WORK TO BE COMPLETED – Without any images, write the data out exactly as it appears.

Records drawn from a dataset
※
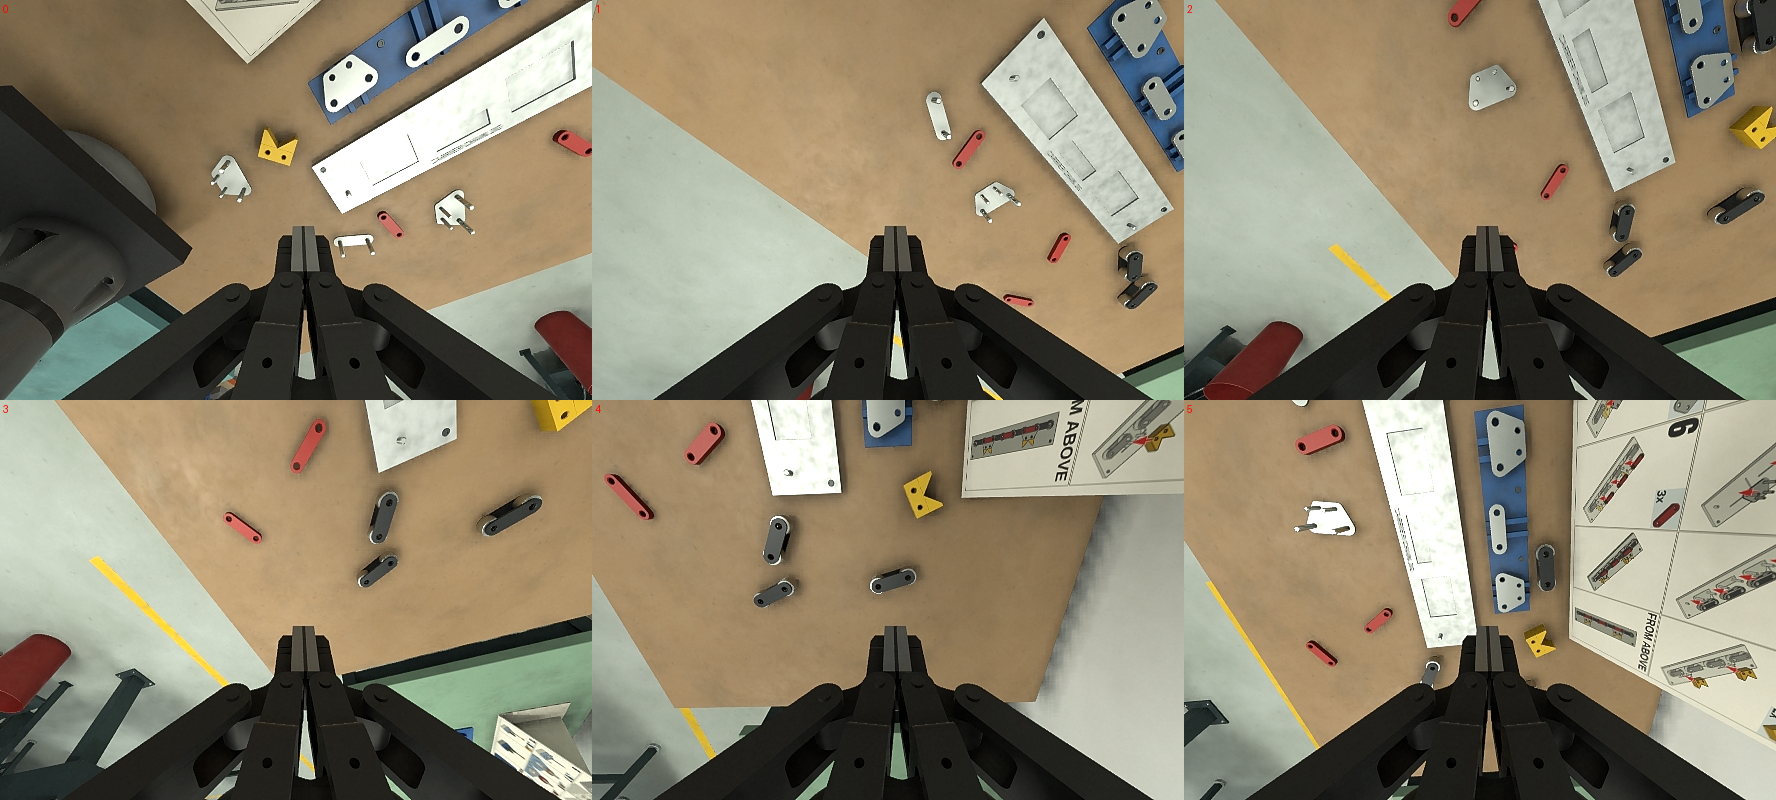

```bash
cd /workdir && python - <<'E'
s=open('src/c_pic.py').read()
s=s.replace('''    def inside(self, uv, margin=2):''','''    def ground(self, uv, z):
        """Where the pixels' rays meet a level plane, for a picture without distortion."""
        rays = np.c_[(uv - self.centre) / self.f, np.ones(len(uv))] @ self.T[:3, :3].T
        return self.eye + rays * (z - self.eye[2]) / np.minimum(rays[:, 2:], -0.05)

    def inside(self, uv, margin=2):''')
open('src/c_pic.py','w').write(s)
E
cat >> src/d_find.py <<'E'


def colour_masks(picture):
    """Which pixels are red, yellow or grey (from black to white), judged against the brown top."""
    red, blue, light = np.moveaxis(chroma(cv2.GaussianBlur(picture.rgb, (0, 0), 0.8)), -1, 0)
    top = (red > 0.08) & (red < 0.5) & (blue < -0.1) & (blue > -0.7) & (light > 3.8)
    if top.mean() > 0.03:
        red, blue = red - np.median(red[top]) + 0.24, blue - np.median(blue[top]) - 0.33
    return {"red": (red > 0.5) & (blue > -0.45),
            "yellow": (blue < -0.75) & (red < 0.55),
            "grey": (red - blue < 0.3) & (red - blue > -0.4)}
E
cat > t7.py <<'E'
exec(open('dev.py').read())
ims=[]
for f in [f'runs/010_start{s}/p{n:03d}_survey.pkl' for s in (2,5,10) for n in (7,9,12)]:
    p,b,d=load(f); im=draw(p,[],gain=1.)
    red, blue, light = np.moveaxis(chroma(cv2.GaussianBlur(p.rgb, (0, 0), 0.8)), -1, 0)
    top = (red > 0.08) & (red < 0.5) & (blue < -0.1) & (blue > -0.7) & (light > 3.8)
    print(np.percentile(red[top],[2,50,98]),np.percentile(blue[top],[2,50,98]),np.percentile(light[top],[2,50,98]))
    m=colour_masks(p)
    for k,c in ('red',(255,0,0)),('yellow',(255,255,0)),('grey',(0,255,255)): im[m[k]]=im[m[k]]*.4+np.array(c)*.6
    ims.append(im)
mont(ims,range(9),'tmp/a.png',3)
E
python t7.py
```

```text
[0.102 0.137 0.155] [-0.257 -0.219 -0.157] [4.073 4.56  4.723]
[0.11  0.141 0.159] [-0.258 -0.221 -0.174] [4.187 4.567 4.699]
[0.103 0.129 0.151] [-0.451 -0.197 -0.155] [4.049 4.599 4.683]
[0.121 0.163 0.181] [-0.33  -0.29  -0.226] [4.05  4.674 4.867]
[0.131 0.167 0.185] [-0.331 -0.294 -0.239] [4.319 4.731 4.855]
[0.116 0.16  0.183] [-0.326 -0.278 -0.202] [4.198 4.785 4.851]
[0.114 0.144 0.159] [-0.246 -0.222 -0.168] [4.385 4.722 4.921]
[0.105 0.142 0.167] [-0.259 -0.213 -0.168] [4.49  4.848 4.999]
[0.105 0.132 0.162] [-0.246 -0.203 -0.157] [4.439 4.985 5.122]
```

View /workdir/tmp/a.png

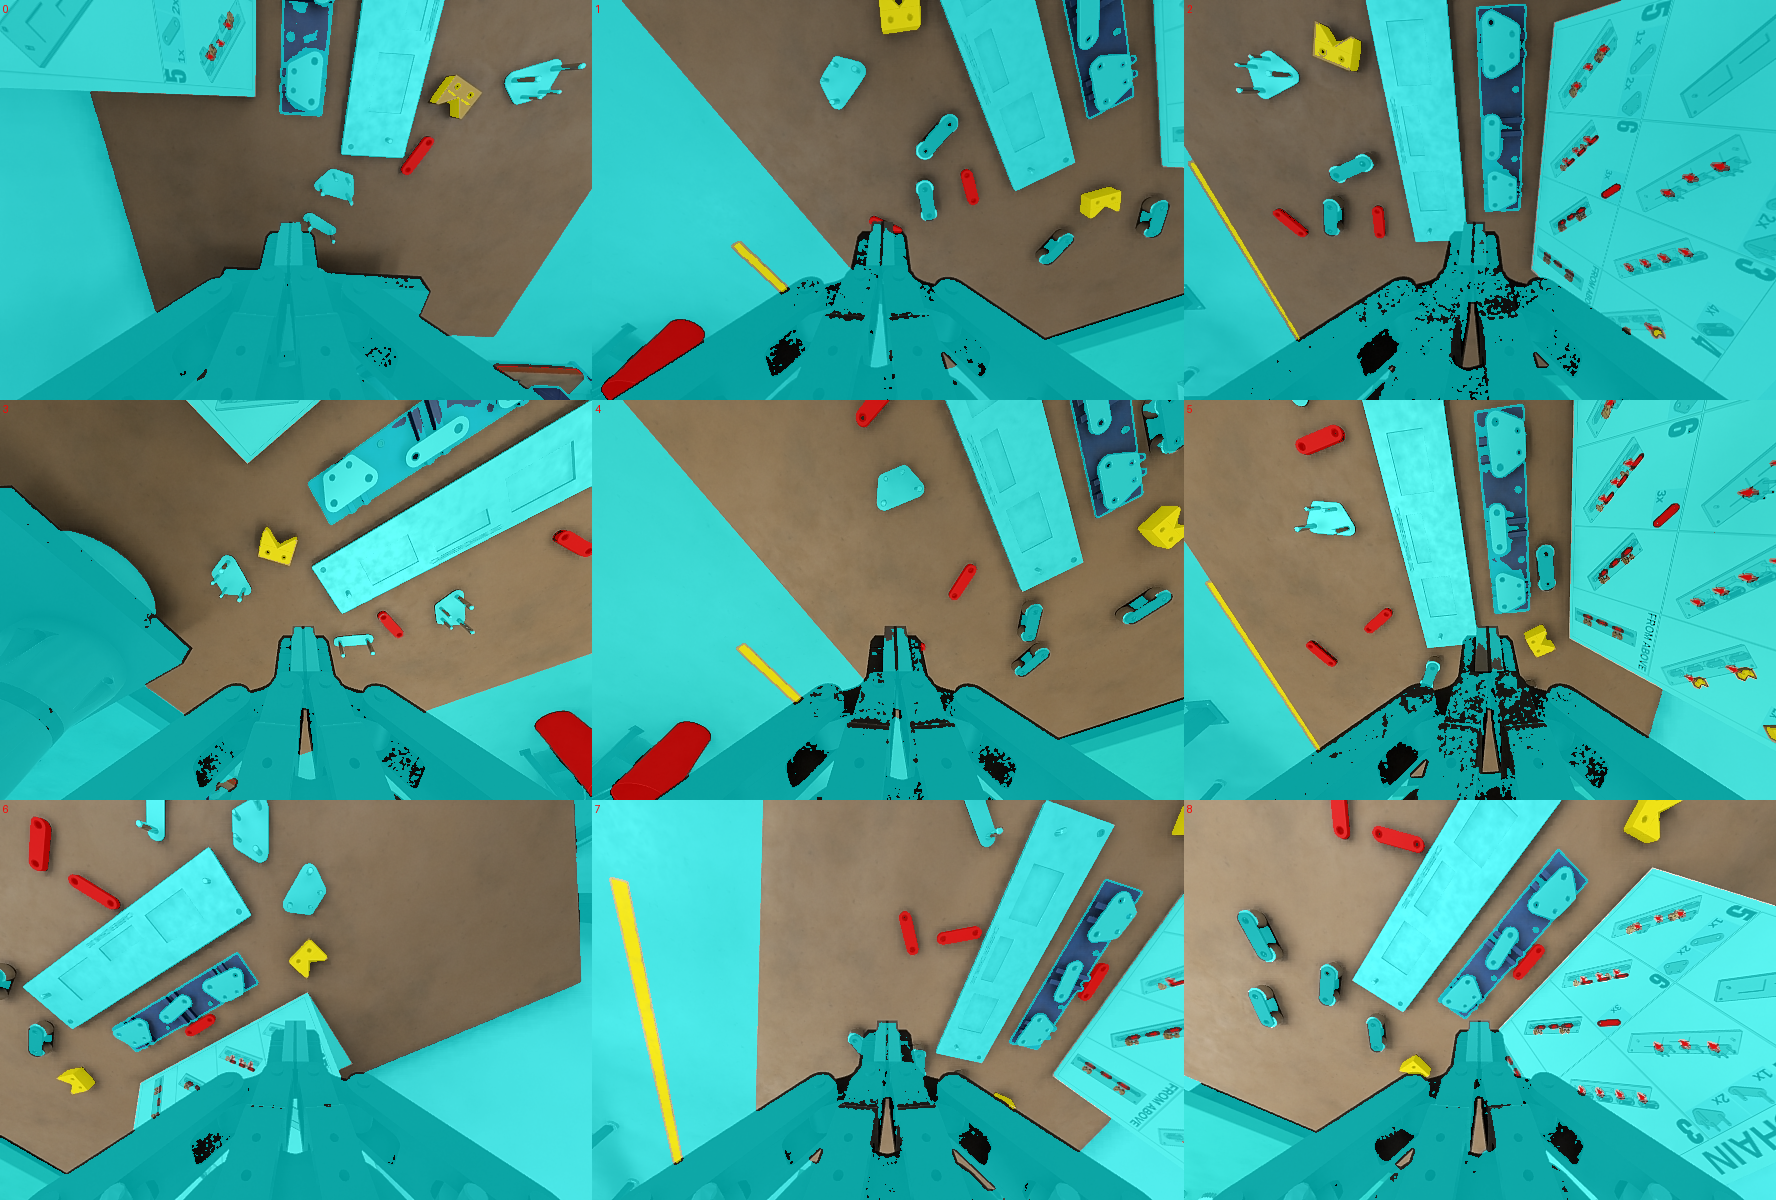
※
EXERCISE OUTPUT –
```bash
cd /workdir && python - <<'E'
s=open('src/c_pic.py').read()
s=s.replace('''    def inside(self, uv, margin=2):''','''    def ground(self, uv, z):
        """Where the pixels' rays meet a level plane, for a picture without distortion."""
        rays = np.c_[(uv - self.centre) / self.f, np.ones(len(uv))] @ self.T[:3, :3].T
        return self.eye + rays * (z - self.eye[2]) / np.minimum(rays[:, 2:], -0.05)

    def inside(self, uv, margin=2):''')
open('src/c_pic.py','w').write(s)
E
cat >> src/d_find.py <<'E'


def colour_masks(picture):
    """Which pixels are red, yellow or grey (from black to white), judged against the brown top."""
    red, blue, light = np.moveaxis(chroma(cv2.GaussianBlur(picture.rgb, (0, 0), 0.8)), -1, 0)
    top = (red > 0.08) & (red < 0.5) & (blue < -0.1) & (blue > -0.7) & (light > 3.8)
    if top.mean() > 0.03:
        red, blue = red - np.median(red[top]) + 0.24, blue - np.median(blue[top]) - 0.33
    return {"red": (red > 0.5) & (blue > -0.45),
            "yellow": (blue < -0.75) & (red < 0.55),
            "grey": (red - blue < 0.3) & (red - blue > -0.4)}
E
cat > t7.py <<'E'
exec(open('dev.py').read())
ims=[]
for f in [f'runs/010_start{s}/p{n:03d}_survey.pkl' for s in (2,5,10) for n in (7,9,12)]:
    p,b,d=load(f); im=draw(p,[],gain=1.)
    red, blue, light = np.moveaxis(chroma(cv2.GaussianBlur(p.rgb, (0, 0), 0.8)), -1, 0)
    top = (red > 0.08) & (red < 0.5) & (blue < -0.1) & (blue > -0.7) & (light > 3.8)
    print(np.percentile(red[top],[2,50,98]),np.percentile(blue[top],[2,50,98]),np.percentile(light[top],[2,50,98]))
    m=colour_masks(p)
    for k,c in ('red',(255,0,0)),('yellow',(255,255,0)),('grey',(0,255,255)): im[m[k]]=im[m[k]]*.4+np.array(c)*.6
    ims.append(im)
mont(ims,range(9),'tmp/a.png',3)
E
python t7.py
```

```text
[0.102 0.137 0.155] [-0.257 -0.219 -0.157] [4.073 4.56  4.723]
[0.11  0.141 0.159] [-0.258 -0.221 -0.174] [4.187 4.567 4.699]
[0.103 0.129 0.151] [-0.451 -0.197 -0.155] [4.049 4.599 4.683]
[0.121 0.163 0.181] [-0.33  -0.29  -0.226] [4.05  4.674 4.867]
[0.131 0.167 0.185] [-0.331 -0.294 -0.239] [4.319 4.731 4.855]
[0.116 0.16  0.183] [-0.326 -0.278 -0.202] [4.198 4.785 4.851]
[0.114 0.144 0.159] [-0.246 -0.222 -0.168] [4.385 4.722 4.921]
[0.105 0.142 0.167] [-0.259 -0.213 -0.168] [4.49  4.848 4.999]
[0.105 0.132 0.162] [-0.246 -0.203 -0.157] [4.439 4.985 5.122]
```

View /workdir/tmp/a.png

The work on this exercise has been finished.